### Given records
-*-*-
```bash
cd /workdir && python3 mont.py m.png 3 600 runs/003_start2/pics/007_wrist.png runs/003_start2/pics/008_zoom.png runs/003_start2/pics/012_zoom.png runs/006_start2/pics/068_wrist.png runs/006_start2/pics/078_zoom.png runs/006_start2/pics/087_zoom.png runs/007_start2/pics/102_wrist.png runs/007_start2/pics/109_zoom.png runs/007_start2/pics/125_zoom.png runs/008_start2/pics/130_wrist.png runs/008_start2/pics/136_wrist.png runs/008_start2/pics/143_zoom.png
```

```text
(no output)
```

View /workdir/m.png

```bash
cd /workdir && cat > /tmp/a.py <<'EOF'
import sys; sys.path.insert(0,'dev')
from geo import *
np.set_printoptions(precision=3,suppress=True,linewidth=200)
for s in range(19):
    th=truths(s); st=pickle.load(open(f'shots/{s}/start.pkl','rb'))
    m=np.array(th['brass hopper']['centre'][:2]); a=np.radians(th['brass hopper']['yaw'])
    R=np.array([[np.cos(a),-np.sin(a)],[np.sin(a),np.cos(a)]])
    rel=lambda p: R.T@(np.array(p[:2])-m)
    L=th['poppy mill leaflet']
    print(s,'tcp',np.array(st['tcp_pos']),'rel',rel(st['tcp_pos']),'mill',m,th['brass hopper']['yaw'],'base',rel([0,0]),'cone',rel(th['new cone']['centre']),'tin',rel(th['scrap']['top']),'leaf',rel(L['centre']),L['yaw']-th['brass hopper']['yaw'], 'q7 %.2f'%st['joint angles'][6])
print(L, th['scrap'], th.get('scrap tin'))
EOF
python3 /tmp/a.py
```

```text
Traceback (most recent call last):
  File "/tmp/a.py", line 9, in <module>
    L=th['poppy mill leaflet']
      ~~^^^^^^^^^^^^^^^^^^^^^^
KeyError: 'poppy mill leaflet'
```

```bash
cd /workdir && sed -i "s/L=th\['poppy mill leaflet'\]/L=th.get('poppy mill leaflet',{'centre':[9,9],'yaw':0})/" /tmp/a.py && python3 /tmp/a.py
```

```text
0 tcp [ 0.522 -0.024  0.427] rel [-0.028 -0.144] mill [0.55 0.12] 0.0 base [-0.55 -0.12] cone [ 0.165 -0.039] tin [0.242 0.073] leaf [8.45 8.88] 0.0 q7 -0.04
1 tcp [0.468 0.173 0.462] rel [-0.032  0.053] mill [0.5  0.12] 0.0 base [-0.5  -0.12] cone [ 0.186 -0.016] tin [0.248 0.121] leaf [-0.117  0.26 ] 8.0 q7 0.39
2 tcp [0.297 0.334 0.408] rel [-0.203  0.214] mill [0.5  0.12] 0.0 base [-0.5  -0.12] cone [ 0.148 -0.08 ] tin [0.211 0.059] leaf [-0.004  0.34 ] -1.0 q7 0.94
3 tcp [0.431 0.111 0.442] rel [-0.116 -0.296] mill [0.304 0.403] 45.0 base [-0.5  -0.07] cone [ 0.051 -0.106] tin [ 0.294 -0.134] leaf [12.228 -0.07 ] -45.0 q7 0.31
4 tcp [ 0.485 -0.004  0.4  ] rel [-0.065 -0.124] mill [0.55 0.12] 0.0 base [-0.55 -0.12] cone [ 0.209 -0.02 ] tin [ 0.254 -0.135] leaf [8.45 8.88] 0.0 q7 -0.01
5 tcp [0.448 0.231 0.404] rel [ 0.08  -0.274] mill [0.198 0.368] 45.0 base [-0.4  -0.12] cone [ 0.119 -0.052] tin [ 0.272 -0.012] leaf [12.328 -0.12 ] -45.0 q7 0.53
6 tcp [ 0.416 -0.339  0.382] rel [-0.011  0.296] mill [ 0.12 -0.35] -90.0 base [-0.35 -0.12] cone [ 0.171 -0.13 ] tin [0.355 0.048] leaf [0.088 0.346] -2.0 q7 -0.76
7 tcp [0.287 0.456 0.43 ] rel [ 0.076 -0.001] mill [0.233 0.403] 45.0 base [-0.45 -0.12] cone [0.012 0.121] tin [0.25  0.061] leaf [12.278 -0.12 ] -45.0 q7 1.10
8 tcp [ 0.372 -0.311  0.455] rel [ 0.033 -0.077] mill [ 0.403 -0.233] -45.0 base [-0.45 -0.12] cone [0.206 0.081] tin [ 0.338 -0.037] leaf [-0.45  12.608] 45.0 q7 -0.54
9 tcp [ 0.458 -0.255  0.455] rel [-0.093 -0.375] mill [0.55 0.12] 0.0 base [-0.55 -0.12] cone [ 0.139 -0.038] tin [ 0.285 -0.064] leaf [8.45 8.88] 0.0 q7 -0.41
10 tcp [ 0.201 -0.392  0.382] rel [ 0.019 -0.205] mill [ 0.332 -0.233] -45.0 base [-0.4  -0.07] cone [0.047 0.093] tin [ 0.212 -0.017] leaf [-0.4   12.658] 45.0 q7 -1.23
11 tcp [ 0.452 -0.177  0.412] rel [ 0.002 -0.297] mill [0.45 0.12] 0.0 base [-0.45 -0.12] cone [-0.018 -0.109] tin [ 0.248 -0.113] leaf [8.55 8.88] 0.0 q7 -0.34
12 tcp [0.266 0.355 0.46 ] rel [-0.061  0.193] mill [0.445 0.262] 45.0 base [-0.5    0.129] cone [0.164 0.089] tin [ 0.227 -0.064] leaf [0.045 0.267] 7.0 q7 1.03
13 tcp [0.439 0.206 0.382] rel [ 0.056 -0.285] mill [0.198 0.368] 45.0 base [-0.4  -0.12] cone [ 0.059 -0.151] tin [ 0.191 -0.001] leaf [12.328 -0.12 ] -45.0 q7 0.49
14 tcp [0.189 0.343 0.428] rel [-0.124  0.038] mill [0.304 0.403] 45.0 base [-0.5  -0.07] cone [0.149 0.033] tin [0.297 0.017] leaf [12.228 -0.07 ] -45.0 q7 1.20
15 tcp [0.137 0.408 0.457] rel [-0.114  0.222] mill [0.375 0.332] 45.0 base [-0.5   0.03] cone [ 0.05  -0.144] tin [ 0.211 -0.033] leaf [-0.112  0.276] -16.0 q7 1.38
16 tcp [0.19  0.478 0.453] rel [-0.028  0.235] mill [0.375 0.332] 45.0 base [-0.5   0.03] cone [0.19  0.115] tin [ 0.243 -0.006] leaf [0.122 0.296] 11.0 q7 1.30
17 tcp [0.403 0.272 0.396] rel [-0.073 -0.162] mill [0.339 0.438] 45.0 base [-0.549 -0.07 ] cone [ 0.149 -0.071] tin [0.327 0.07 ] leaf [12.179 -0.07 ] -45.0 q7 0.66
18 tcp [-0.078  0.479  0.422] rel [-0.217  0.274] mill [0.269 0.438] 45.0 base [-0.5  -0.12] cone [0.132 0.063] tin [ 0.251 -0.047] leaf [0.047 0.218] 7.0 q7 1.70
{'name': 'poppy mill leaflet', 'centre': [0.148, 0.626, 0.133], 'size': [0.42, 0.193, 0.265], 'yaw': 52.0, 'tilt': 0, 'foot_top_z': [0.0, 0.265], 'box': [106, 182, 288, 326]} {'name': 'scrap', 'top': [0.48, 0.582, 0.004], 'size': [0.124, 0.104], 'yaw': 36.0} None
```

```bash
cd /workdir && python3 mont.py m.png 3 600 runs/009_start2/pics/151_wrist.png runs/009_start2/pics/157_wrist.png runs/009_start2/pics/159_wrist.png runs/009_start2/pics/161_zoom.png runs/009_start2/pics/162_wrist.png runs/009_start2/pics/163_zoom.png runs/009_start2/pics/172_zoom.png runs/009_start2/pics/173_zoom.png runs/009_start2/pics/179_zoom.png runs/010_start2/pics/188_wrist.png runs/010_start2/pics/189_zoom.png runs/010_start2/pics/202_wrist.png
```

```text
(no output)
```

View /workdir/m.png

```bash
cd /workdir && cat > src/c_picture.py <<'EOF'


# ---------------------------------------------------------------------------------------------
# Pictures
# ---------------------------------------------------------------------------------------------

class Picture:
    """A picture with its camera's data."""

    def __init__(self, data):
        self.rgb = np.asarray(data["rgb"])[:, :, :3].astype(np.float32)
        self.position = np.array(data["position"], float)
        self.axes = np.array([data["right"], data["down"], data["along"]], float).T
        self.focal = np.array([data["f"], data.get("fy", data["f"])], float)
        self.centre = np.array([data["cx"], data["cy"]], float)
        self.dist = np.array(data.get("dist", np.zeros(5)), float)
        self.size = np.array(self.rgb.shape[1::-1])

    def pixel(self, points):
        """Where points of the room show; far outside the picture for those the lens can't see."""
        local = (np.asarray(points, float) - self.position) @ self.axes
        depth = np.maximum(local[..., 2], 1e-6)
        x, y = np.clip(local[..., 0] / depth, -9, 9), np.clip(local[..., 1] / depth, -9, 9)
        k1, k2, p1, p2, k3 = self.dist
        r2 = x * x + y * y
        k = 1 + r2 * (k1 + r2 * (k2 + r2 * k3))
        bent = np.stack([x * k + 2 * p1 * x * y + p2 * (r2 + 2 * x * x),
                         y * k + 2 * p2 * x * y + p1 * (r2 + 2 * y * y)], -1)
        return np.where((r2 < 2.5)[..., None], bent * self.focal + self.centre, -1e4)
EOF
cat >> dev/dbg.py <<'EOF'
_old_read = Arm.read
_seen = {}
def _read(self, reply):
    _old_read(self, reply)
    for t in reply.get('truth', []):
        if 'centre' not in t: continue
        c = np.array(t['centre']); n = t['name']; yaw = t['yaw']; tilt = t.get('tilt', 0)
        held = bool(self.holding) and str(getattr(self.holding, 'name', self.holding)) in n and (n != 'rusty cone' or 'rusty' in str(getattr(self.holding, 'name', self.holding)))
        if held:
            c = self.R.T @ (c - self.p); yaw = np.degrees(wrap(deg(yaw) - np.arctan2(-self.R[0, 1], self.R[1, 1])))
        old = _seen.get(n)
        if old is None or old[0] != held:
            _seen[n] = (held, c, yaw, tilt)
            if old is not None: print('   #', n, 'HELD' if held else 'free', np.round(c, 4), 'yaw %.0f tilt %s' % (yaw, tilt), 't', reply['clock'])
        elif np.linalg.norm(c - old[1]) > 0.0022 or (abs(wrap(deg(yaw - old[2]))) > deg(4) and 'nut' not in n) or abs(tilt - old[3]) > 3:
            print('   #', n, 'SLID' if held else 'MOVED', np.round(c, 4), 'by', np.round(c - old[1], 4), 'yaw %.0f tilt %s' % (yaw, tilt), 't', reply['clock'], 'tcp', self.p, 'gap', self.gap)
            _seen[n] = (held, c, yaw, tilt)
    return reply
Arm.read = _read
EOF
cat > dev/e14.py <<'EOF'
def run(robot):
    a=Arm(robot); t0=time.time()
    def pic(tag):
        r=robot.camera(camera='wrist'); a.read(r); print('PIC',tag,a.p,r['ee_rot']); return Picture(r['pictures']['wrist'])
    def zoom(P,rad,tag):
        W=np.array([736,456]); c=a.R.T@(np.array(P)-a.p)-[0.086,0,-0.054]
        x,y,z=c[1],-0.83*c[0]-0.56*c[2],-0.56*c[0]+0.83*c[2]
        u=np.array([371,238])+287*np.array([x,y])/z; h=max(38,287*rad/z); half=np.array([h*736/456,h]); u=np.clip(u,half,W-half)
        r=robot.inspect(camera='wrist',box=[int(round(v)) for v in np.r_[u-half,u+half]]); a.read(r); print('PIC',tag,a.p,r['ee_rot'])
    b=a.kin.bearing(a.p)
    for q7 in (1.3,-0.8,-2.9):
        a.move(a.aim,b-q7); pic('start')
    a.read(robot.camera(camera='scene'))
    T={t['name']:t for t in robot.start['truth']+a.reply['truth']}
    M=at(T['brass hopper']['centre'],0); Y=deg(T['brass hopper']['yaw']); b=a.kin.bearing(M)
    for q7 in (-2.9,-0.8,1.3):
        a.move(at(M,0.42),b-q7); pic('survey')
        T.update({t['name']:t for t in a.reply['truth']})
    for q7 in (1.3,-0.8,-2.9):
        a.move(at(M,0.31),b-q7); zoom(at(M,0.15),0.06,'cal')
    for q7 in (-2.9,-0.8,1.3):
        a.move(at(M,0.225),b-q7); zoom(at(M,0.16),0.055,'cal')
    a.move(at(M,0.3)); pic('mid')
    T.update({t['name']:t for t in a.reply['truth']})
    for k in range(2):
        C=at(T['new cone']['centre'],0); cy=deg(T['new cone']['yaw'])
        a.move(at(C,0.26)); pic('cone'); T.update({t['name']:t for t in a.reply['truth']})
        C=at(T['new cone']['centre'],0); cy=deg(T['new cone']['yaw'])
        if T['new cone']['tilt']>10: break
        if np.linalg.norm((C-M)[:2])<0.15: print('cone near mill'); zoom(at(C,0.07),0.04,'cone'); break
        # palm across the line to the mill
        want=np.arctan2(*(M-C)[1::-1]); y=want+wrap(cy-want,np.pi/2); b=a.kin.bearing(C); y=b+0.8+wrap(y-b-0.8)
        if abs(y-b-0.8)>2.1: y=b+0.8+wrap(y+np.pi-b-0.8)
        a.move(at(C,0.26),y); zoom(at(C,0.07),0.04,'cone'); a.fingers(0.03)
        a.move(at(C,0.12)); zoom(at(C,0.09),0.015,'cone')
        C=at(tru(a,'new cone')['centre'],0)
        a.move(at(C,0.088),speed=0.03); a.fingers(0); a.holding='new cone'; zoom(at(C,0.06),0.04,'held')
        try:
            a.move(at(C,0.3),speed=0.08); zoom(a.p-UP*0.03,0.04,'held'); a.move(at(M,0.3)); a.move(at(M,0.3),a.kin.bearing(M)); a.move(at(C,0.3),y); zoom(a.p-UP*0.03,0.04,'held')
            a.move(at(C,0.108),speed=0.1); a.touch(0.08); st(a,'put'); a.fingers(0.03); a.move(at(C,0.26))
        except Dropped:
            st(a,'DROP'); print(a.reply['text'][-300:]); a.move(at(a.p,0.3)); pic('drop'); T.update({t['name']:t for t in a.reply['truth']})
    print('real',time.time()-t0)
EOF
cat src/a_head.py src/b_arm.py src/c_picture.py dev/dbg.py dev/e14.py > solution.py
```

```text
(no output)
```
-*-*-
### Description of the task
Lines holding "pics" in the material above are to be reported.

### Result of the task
cd /workdir && python3 mont.py m.png 3 600 runs/003_start2/pics/007_wrist.png runs/003_start2/pics/008_zoom.png runs/003_start2/pics/012_zoom.png runs/006_start2/pics/068_wrist.png runs/006_start2/pics/078_zoom.png runs/006_start2/pics/087_zoom.png runs/007_start2/pics/102_wrist.png runs/007_start2/pics/109_zoom.png runs/007_start2/pics/125_zoom.png runs/008_start2/pics/130_wrist.png runs/008_start2/pics/136_wrist.png runs/008_start2/pics/143_zoom.png
cd /workdir && python3 mont.py m.png 3 600 runs/009_start2/pics/151_wrist.png runs/009_start2/pics/157_wrist.png runs/009_start2/pics/159_wrist.png runs/009_start2/pics/161_zoom.png runs/009_start2/pics/162_wrist.png runs/009_start2/pics/163_zoom.png runs/009_start2/pics/172_zoom.png runs/009_start2/pics/173_zoom.png runs/009_start2/pics/179_zoom.png runs/010_start2/pics/188_wrist.png runs/010_start2/pics/189_zoom.png runs/010_start2/pics/202_wrist.png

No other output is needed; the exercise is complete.